Alkaline electrolysis is a method for generating hydrogen and oxygen through the electrolytic decomposition of water. Alkaline electrolysis is known for its robustness and cost-effective hydrogen production, especially when combined with renewable energy sources. This makes it a key technology for sustainable energy production and storage. Here's a simplified explanation of how this process works:

1. Electrolysis Cell

The heart of alkaline electrolysis is the electrolytic cell, which consists of two electrodes—an anode (positive electrode) and a cathode (negative electrode)—immersed in an alkaline solution, usually a diluted potassium hydroxide (KOH) or sodium hydroxide (NaOH) solution.

2. Alkaline Solution

The alkaline solution acts as an electrolyte, conducting the electrical current between the electrodes. The alkaline environment helps facilitate electrode reactions and increase electrolysis efficiency.

3. Power Supply:

When an electrical current is passed through the electrolysis cell, chemical reactions occur at the electrodes. The current splits water molecules (H2O) into hydrogen (H2) and oxygen gas (O2).

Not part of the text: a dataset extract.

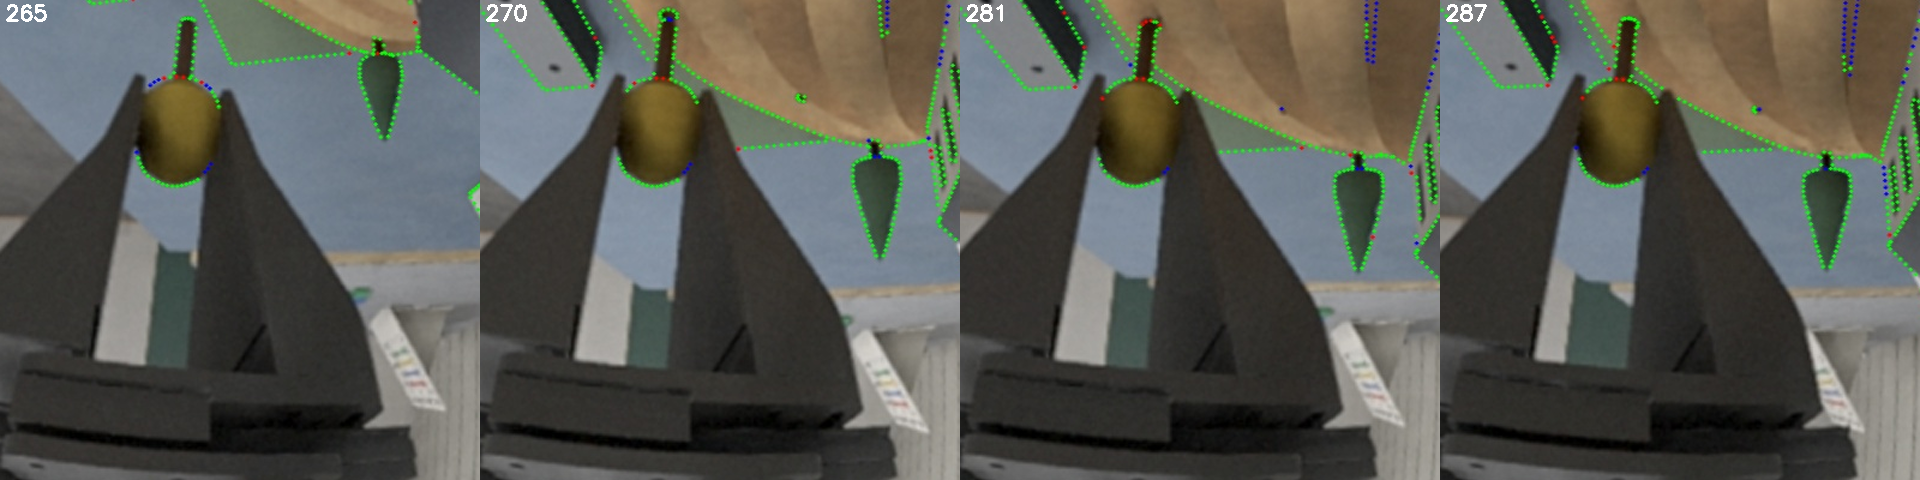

4. Reactions at the Electrodes:

  • At the Anode (oxidizing electrode): Water is oxidized, producing oxygen gas and hydrogen ions (H+).
  • At the Cathode (reducing electrode): Hydrogen ions (H+) are reduced to form hydrogen gas.

5. Gas Separation:

The resulting gases, hydrogen and oxygen, rise to separate areas of the cell and can then be collected and utilized.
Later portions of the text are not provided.